On connaissait les méfaits de l'alcoolisme dans cette partie du monde. La toxicomanie est en train d'opérer des ravages au sein de la jeunesse. Ces pays, qui, il y a encore dix ans, juraient que la toxicomanie était un produit du mal de vivre capitaliste, avouent aujourd'hui qu'ils ne sont pas épargnés. Dans la foulée de la glasnost, on reconnaît aussi que la femme n'est pas encore l'égale de l'homme, que le pays compte des prostitués et des homosexuels - le socialisme les avait miraculeusement gommés -, bref que l'avenir radieux n'est pas pour demain.

 

La fuite la plus radicale, c'est l'émigration. Lorsque l'on a 20 ans à l'Est, la question est inévitable: partir, rester? Encore faut-il avoir le choix. Malgré une récente libéralisation des possibilités de voyages à l'Ouest, la politique en la matière reste souvent rigide. Le voyage ne constitue toujours pas un droit, l'émigration encore moins.
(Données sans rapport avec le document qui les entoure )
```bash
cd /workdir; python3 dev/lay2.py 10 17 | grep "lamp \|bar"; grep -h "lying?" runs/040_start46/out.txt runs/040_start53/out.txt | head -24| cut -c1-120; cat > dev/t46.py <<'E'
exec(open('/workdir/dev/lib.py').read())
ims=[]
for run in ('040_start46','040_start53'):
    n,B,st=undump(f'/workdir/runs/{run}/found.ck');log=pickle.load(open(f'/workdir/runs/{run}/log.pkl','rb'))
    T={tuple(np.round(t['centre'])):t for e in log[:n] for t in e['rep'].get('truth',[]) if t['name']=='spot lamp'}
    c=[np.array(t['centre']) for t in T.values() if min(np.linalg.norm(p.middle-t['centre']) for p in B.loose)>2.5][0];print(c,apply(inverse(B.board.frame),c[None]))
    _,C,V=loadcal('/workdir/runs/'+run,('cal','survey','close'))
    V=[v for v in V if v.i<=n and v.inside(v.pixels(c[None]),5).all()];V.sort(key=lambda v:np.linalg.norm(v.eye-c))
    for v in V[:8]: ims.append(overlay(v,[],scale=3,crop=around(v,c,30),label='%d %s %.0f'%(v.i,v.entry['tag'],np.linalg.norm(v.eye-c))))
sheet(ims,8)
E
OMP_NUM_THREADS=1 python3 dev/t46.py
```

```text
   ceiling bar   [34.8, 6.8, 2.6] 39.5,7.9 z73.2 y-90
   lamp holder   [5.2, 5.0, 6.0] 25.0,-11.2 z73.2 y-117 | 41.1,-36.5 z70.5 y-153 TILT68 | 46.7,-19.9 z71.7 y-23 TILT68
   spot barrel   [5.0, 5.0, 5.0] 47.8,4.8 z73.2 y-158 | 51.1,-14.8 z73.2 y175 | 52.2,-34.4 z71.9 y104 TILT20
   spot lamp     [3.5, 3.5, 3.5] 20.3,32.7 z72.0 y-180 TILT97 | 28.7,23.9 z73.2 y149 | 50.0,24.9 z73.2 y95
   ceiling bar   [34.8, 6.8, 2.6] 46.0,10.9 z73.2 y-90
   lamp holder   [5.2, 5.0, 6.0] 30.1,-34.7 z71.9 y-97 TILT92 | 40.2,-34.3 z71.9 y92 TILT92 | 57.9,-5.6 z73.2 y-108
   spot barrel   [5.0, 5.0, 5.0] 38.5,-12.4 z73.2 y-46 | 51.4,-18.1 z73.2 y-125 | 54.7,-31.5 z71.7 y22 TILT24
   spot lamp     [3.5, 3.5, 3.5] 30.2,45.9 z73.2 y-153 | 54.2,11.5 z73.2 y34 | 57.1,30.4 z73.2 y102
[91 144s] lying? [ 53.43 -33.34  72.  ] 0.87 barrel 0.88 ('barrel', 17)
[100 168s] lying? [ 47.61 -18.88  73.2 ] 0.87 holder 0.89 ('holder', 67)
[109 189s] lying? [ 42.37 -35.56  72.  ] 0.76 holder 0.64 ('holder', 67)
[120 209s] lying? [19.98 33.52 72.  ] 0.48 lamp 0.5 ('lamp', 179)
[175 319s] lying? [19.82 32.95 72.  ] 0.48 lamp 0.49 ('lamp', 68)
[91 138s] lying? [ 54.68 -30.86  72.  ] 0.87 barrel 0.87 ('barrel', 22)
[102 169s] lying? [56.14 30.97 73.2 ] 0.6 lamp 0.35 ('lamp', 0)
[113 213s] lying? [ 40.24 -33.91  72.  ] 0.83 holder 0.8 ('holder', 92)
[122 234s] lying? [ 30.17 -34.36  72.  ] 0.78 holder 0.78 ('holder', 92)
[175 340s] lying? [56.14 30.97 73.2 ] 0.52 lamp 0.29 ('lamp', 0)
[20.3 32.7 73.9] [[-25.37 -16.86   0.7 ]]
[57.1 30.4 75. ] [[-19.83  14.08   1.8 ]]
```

La Roumanie «vend» les membres de sa minorité saxonne à la RFA. Les Roumains de souche magyare, qui fuient le régime de Ceausescu et se réfugient en Hongrie, doivent laisser des membres de leur famille sur place. En Bulgarie, malgré des promesses de réformes de la loi sur les passeports, il reste très difficile de partir faire du tourisme à l'Ouest.

 

Qu'importe. Des jeunes font défection lors de voyages de groupes. Pour gagner l'autre Allemagne, ils foncent en camion à travers le point de passage du Mur. Ils quittent la Roumanie clandestinement, à pied ou à la nage vers la Yougoslavie, et risquent, s'ils sont pris, de lourdes peines de travaux forcés. Le départ des jeunes et des intellectuels demeure une source d'angoisse pour ces régimes. Les Eglises aussi s'inquiètent de cette «contagion», impossible à enrayer. Quarante ans de socialisme ne sont pas venus à bout de la tentation d'émigrer.

 

L'Ouest, pourtant, ne représente plus un mirage. On est relativement bien informé, à l'Est, sur le chômage qui sévit de l'autre côté, la fermeture des frontières et les problèmes posés par l'immigration. On part en connaissance de cause. Une décision froide, pesée, préparée à l'avance, qui renferme peut-être plus de désespoir. Pour ces jeunes qui arrivent à l'Ouest, il n'y a «pas d'avenir» chez eux.

 

Manque de perspectives, sentiment d'enfermement, haine ou rejet du régime, attrait pour la société de consommation, aspiration à plus de liberté... Toutes ces raisons concourent à la tentation de partir. Il faut en ajouter une dernière, déterminante: à 20 ans à l'Est, on voudrait avoir sa chance. Même si l'on mesure les difficultés d'insertion à l'Ouest, on préfère risquer le tout pour le tout. Là-bas au moins, on peut tenter de réussir.